A different kind of watchdog

By Peter Huoppi

Publication: TheDay.com

Published 08/10/2010 12:00 AM
Updated 08/10/2010 11:18 PM

I was enjoying a peaceful weekend afternoon at my grandparents' summer house when the clatter of claws on the wood floor awakened me from my reverie. I looked up to see Barrett standing in the doorway to the living room in full alert mode. With her ears perked up, she stared at me, backing up a few steps and making an anxious noise that was somewhere between a whine and a grunt.

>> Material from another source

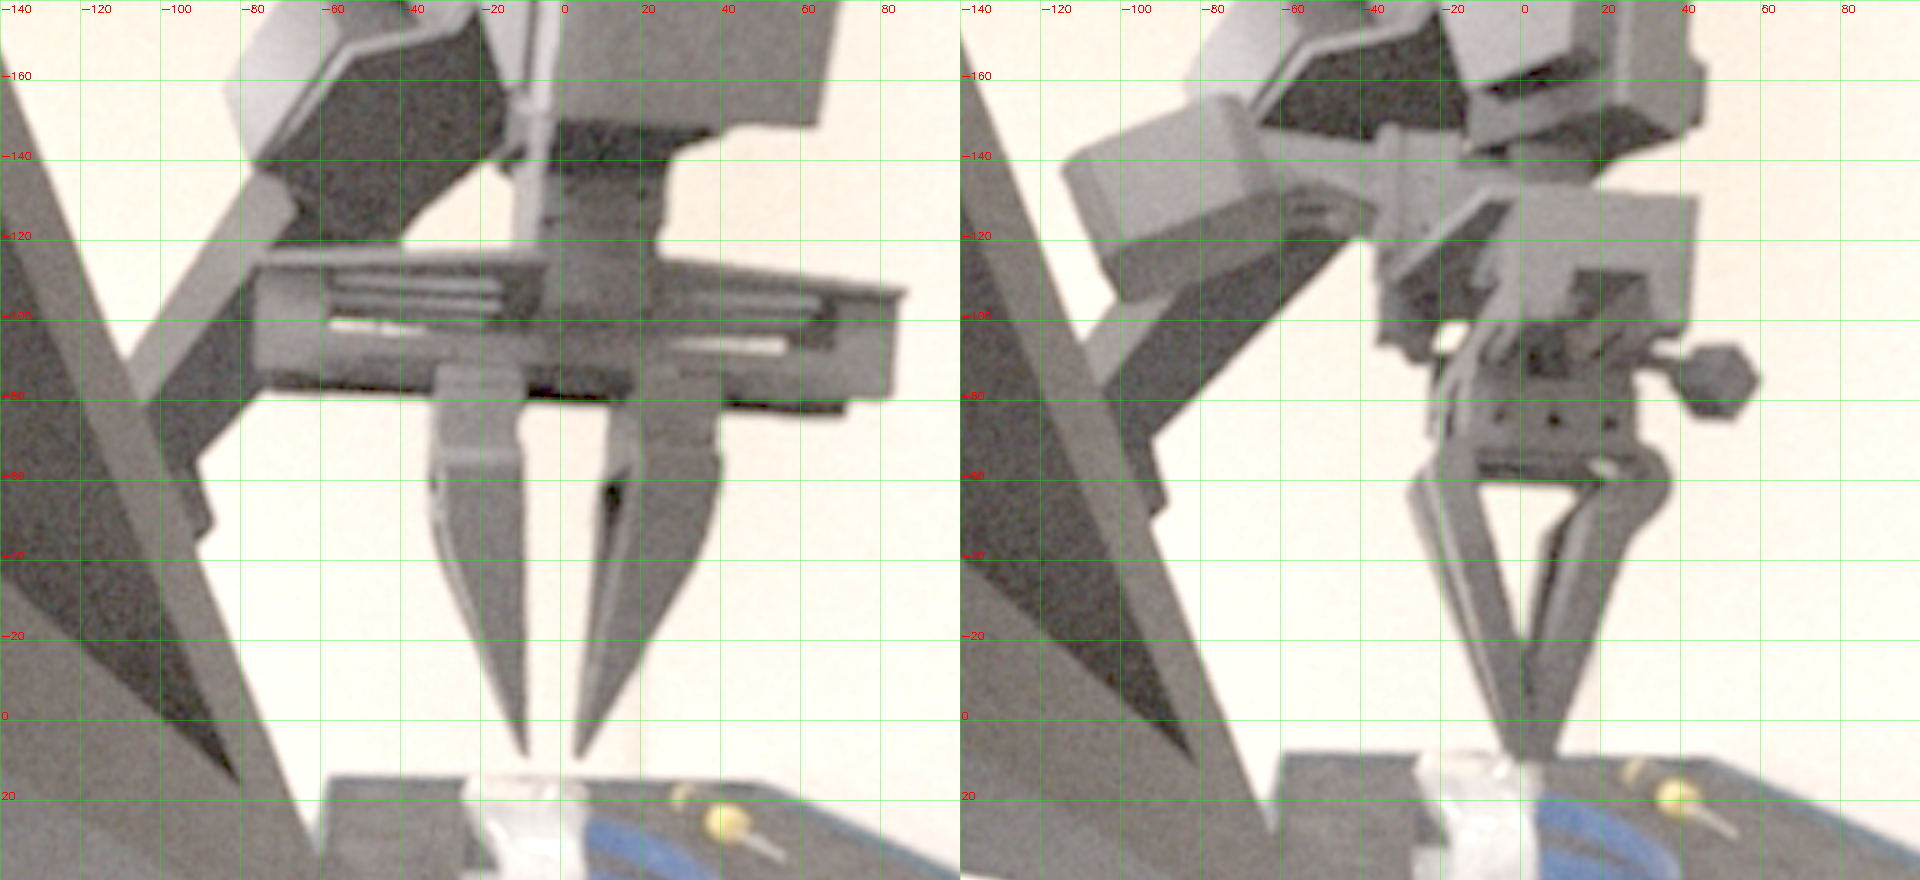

"What's wrong Lassie," I almost responded, "is Timmy stuck in the well?" (I should note here that Timmy never actually fell down a fell. I have no idea why so many people think he did.) While I may have been tempted to ignore her, this behavior was altogether different from Barrett's normal anxiety about not being fed or walked soon enough. She was acting more like she did the first few times she heard our baby son crying in his crib.

Getting up to follow her, I tried to imagine what could be wrong. It certainly wasn't an intruder, because no one was barking. Was Remy sick? Was the house on fire? The dogs and I were the only ones home, so as I followed Barrett through the kitchen, I started to get a little more worried.

When I rounded the corner into the back room, the source of her angst was immediately apparent in the kibble strewn across the floor. Someone's nose had gotten the better of her and tipped over the container holding my grandparents' dog food. The plastic bin was now resting on its side on the shelf with a small hill of kibble slanting from the near edge to the back upper corner. How the food left in the container managed to defy gravity and momentum remains a mystery to me.

Thinking back, I remembered hearing some sort of knock from the other side of the house a few minutes earlier, but I dismissed it as a door blowing in the wind, or a dog dropping a toy. So the series of events goes something like this: someone knocks over dog food…several minutes pass…Barrett comes to get me. How long did she stay there grazing on the food before her conscience got the better of her?

Maybe she'd like me to believe that she was innocent in all of this, and that her coming to get me was an act of tattling rather than of apology. If the dog that will eat anything, including old discarded coffee grounds, thinks her cute, dopey smile can convince me that she abstained from the surprise afternoon buffet, then her brain is even smaller than I had thought.